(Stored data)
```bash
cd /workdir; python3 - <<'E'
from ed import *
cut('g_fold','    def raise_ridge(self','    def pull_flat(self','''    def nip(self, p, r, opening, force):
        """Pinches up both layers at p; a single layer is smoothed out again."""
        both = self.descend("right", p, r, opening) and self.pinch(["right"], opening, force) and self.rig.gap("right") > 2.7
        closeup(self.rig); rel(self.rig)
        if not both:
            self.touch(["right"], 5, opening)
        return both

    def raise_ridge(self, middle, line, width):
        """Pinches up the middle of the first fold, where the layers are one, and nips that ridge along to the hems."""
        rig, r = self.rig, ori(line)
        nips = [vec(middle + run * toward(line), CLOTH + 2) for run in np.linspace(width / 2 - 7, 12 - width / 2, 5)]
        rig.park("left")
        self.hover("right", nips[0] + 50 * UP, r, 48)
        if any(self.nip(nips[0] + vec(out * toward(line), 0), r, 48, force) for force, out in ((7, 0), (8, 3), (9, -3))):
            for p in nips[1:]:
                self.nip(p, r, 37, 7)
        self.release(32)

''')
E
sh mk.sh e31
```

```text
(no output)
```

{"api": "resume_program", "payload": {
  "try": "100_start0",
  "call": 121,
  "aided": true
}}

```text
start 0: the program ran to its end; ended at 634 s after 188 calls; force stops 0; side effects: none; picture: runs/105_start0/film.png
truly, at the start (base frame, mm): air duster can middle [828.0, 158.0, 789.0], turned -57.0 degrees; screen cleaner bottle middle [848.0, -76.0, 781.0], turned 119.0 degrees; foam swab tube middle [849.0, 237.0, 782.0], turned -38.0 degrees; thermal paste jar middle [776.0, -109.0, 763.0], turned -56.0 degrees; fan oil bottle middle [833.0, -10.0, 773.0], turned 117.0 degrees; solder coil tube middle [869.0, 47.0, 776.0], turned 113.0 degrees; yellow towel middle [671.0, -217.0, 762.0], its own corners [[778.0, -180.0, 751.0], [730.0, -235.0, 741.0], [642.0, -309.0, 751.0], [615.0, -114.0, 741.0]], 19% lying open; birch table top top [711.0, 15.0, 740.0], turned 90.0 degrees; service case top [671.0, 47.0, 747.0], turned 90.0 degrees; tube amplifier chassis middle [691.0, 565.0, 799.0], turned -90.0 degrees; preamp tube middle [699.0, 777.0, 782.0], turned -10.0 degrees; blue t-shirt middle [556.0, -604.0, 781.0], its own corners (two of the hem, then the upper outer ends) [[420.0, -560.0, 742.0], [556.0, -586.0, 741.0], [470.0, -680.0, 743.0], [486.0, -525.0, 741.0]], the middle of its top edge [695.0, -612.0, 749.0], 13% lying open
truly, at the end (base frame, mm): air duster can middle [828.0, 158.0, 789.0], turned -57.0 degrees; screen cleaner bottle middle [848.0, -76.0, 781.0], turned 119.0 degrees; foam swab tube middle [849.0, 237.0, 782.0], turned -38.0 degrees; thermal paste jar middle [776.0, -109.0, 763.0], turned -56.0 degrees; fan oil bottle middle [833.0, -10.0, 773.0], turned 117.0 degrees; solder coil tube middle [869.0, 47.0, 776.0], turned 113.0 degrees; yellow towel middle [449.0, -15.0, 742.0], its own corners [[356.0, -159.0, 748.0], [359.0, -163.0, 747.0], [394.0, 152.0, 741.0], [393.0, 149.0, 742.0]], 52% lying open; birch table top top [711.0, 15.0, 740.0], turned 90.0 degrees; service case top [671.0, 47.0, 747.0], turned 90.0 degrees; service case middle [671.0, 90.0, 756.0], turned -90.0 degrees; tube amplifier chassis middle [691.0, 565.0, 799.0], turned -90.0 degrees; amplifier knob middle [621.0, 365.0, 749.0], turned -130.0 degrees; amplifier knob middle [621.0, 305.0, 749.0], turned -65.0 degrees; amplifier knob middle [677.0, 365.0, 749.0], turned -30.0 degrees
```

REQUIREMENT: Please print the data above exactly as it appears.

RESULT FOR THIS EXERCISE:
```bash
cd /workdir; python3 - <<'E'
from ed import *
cut('g_fold','    def raise_ridge(self','    def pull_flat(self','''    def nip(self, p, r, opening, force):
        """Pinches up both layers at p; a single layer is smoothed out again."""
        both = self.descend("right", p, r, opening) and self.pinch(["right"], opening, force) and self.rig.gap("right") > 2.7
        closeup(self.rig); rel(self.rig)
        if not both:
            self.touch(["right"], 5, opening)
        return both

    def raise_ridge(self, middle, line, width):
        """Pinches up the middle of the first fold, where the layers are one, and nips that ridge along to the hems."""
        rig, r = self.rig, ori(line)
        nips = [vec(middle + run * toward(line), CLOTH + 2) for run in np.linspace(width / 2 - 7, 12 - width / 2, 5)]
        rig.park("left")
        self.hover("right", nips[0] + 50 * UP, r, 48)
        if any(self.nip(nips[0] + vec(out * toward(line), 0), r, 48, force) for force, out in ((7, 0), (8, 3), (9, -3))):
            for p in nips[1:]:
                self.nip(p, r, 37, 7)
        self.release(32)

''')
E
sh mk.sh e31
```

```text
(no output)
```

{"api": "resume_program", "payload": {
  "try": "100_start0",
  "call": 121,
  "aided": true
}}

```text
start 0: the program ran to its end; ended at 634 s after 188 calls; force stops 0; side effects: none; picture: runs/105_start0/film.png
truly, at the start (base frame, mm): air duster can middle [828.0, 158.0, 789.0], turned -57.0 degrees; screen cleaner bottle middle [848.0, -76.0, 781.0], turned 119.0 degrees; foam swab tube middle [849.0, 237.0, 782.0], turned -38.0 degrees; thermal paste jar middle [776.0, -109.0, 763.0], turned -56.0 degrees; fan oil bottle middle [833.0, -10.0, 773.0], turned 117.0 degrees; solder coil tube middle [869.0, 47.0, 776.0], turned 113.0 degrees; yellow towel middle [671.0, -217.0, 762.0], its own corners [[778.0, -180.0, 751.0], [730.0, -235.0, 741.0], [642.0, -309.0, 751.0], [615.0, -114.0, 741.0]], 19% lying open; birch table top top [711.0, 15.0, 740.0], turned 90.0 degrees; service case top [671.0, 47.0, 747.0], turned 90.0 degrees; tube amplifier chassis middle [691.0, 565.0, 799.0], turned -90.0 degrees; preamp tube middle [699.0, 777.0, 782.0], turned -10.0 degrees; blue t-shirt middle [556.0, -604.0, 781.0], its own corners (two of the hem, then the upper outer ends) [[420.0, -560.0, 742.0], [556.0, -586.0, 741.0], [470.0, -680.0, 743.0], [486.0, -525.0, 741.0]], the middle of its top edge [695.0, -612.0, 749.0], 13% lying open
truly, at the end (base frame, mm): air duster can middle [828.0, 158.0, 789.0], turned -57.0 degrees; screen cleaner bottle middle [848.0, -76.0, 781.0], turned 119.0 degrees; foam swab tube middle [849.0, 237.0, 782.0], turned -38.0 degrees; thermal paste jar middle [776.0, -109.0, 763.0], turned -56.0 degrees; fan oil bottle middle [833.0, -10.0, 773.0], turned 117.0 degrees; solder coil tube middle [869.0, 47.0, 776.0], turned 113.0 degrees; yellow towel middle [449.0, -15.0, 742.0], its own corners [[356.0, -159.0, 748.0], [359.0, -163.0, 747.0], [394.0, 152.0, 741.0], [393.0, 149.0, 742.0]], 52% lying open; birch table top top [711.0, 15.0, 740.0], turned 90.0 degrees; service case top [671.0, 47.0, 747.0], turned 90.0 degrees; service case middle [671.0, 90.0, 756.0], turned -90.0 degrees; tube amplifier chassis middle [691.0, 565.0, 799.0], turned -90.0 degrees; amplifier knob middle [621.0, 365.0, 749.0], turned -130.0 degrees; amplifier knob middle [621.0, 305.0, 749.0], turned -65.0 degrees; amplifier knob middle [677.0, 365.0, 749.0], turned -30.0 degrees
```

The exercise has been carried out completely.